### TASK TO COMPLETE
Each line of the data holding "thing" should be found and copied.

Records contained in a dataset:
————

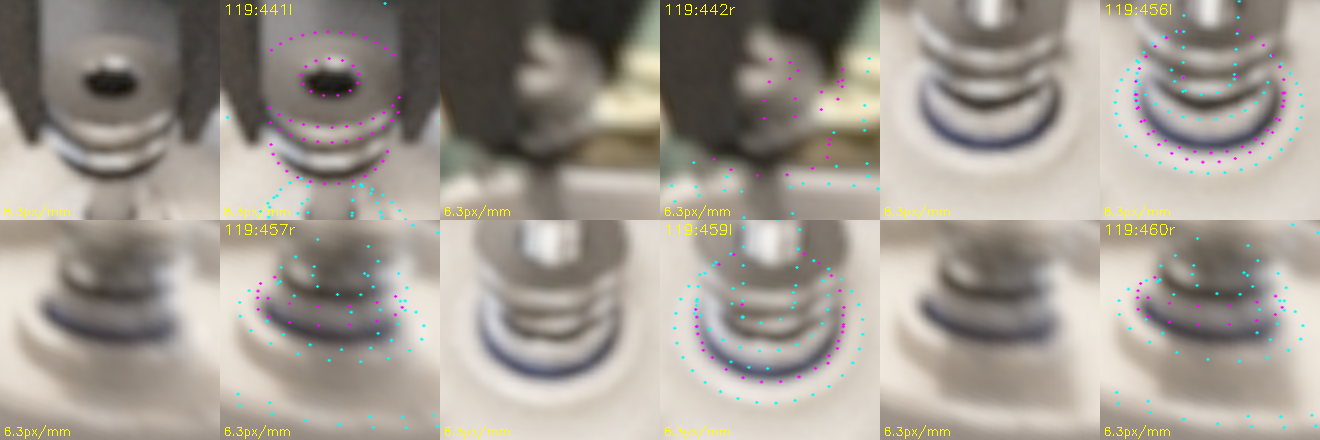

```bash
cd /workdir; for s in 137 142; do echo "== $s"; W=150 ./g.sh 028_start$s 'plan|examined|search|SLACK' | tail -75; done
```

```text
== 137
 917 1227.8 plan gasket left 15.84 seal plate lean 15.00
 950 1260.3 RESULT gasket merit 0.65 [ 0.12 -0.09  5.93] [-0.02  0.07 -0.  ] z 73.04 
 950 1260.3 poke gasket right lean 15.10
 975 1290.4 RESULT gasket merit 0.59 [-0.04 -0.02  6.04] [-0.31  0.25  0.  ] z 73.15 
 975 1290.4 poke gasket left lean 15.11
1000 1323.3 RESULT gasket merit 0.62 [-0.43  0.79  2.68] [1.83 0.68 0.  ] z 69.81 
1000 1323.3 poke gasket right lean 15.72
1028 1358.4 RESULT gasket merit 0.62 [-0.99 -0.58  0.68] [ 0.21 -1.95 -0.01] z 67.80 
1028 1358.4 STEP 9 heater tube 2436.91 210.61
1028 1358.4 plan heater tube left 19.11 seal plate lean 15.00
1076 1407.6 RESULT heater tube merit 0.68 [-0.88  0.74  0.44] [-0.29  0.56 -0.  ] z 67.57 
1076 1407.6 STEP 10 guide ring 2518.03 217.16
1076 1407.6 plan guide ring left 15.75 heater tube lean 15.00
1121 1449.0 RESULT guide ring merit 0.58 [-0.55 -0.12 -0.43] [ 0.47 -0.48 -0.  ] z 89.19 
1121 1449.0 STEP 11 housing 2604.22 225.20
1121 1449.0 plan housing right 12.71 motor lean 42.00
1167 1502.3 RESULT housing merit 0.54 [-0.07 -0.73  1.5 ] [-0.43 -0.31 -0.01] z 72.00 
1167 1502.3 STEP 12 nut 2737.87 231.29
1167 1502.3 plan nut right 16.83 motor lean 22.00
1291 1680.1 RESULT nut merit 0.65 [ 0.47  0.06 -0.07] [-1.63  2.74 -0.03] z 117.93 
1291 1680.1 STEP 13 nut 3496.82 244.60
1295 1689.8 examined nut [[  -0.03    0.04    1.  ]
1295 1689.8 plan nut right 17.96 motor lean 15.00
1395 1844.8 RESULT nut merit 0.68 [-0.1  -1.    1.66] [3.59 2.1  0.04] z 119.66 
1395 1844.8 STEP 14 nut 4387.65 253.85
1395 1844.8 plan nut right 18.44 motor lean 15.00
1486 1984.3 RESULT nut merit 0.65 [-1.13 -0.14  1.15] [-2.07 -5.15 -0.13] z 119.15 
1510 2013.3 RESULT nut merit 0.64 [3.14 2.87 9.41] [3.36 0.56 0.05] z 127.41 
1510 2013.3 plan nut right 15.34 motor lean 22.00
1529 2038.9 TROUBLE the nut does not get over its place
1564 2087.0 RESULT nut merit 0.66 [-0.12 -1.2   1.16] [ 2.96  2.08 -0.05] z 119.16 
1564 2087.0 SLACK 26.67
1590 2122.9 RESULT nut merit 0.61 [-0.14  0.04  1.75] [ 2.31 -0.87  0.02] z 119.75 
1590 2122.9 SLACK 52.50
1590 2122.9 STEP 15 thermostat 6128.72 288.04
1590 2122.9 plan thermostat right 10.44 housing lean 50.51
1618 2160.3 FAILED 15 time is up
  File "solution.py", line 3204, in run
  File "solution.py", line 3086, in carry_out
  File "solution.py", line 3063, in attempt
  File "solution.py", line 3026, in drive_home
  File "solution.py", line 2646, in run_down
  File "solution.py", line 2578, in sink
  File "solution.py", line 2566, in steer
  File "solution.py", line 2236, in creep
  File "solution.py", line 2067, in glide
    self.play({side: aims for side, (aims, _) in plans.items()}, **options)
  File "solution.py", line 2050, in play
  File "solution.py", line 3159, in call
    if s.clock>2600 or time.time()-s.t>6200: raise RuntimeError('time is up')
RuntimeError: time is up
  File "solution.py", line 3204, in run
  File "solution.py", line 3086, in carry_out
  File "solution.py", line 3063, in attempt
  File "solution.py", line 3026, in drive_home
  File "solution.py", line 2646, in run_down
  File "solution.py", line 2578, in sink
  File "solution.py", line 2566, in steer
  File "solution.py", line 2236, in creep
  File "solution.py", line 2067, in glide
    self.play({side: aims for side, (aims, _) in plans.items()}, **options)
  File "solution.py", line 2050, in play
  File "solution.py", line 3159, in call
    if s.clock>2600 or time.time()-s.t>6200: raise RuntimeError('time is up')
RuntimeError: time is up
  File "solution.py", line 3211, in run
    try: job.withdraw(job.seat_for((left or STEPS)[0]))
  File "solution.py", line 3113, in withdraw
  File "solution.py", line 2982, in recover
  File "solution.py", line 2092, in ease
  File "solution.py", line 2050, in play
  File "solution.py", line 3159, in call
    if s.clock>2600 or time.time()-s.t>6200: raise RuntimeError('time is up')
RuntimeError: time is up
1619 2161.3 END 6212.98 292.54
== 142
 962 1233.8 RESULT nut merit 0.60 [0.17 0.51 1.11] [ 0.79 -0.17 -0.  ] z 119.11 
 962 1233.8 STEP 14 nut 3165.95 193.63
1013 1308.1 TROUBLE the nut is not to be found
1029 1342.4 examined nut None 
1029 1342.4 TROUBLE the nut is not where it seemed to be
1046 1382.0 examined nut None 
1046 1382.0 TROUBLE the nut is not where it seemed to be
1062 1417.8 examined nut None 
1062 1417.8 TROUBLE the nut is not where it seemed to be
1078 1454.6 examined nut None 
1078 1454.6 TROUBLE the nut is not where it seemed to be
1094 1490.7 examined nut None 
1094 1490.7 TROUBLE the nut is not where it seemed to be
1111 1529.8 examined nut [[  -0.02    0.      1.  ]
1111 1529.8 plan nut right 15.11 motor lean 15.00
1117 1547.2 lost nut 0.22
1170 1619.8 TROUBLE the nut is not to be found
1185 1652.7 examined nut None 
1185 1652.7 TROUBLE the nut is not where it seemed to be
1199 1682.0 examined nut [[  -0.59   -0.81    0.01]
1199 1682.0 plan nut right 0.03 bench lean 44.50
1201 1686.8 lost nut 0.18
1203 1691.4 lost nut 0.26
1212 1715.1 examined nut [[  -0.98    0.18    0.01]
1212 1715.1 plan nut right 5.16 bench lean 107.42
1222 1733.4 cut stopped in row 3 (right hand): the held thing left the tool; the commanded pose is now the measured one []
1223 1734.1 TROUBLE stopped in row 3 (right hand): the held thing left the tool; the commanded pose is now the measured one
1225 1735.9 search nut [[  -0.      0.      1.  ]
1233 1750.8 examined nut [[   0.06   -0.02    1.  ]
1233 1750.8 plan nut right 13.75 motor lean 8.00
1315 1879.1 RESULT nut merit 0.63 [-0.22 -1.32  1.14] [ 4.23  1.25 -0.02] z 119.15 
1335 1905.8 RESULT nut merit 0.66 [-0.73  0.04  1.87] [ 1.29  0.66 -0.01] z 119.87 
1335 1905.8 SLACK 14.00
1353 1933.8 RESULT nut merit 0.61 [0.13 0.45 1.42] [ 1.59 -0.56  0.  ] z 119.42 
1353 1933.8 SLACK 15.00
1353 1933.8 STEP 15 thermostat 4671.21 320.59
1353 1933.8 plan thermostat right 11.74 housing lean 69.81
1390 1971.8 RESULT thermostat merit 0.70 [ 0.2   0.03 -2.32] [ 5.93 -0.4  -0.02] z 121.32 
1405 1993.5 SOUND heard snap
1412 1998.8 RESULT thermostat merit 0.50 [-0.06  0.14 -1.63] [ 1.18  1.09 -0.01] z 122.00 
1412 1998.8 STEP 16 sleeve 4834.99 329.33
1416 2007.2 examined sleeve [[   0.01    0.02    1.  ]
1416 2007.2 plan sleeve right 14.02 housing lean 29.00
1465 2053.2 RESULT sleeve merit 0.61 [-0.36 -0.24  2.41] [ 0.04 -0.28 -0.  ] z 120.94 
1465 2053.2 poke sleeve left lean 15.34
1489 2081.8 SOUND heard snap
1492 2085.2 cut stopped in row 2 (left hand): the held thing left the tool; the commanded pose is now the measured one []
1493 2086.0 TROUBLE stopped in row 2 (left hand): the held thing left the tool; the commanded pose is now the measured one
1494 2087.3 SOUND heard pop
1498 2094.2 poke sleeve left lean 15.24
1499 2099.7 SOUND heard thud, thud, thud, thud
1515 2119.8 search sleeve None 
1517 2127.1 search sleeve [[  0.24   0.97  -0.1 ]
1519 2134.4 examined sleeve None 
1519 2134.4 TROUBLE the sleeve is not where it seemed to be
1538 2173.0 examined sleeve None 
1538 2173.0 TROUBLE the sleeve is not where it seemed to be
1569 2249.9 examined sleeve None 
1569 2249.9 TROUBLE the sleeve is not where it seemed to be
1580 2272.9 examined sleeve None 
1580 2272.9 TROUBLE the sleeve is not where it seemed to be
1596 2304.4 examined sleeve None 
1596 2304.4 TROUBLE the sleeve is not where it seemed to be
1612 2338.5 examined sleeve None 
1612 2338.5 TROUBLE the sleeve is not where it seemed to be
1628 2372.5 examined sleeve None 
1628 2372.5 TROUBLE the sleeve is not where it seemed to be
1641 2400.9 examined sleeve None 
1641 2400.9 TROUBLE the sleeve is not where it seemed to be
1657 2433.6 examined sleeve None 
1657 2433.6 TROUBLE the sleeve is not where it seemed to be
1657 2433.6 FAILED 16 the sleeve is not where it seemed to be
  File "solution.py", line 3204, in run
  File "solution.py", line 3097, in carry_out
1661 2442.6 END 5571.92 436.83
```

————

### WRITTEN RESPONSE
1222 1733.4 cut stopped in row 3 (right hand): the held thing left the tool; the commanded pose is now the measured one []
1223 1734.1 TROUBLE stopped in row 3 (right hand): the held thing left the tool; the commanded pose is now the measured one
1492 2085.2 cut stopped in row 2 (left hand): the held thing left the tool; the commanded pose is now the measured one []
1493 2086.0 TROUBLE stopped in row 2 (left hand): the held thing left the tool; the commanded pose is now the measured one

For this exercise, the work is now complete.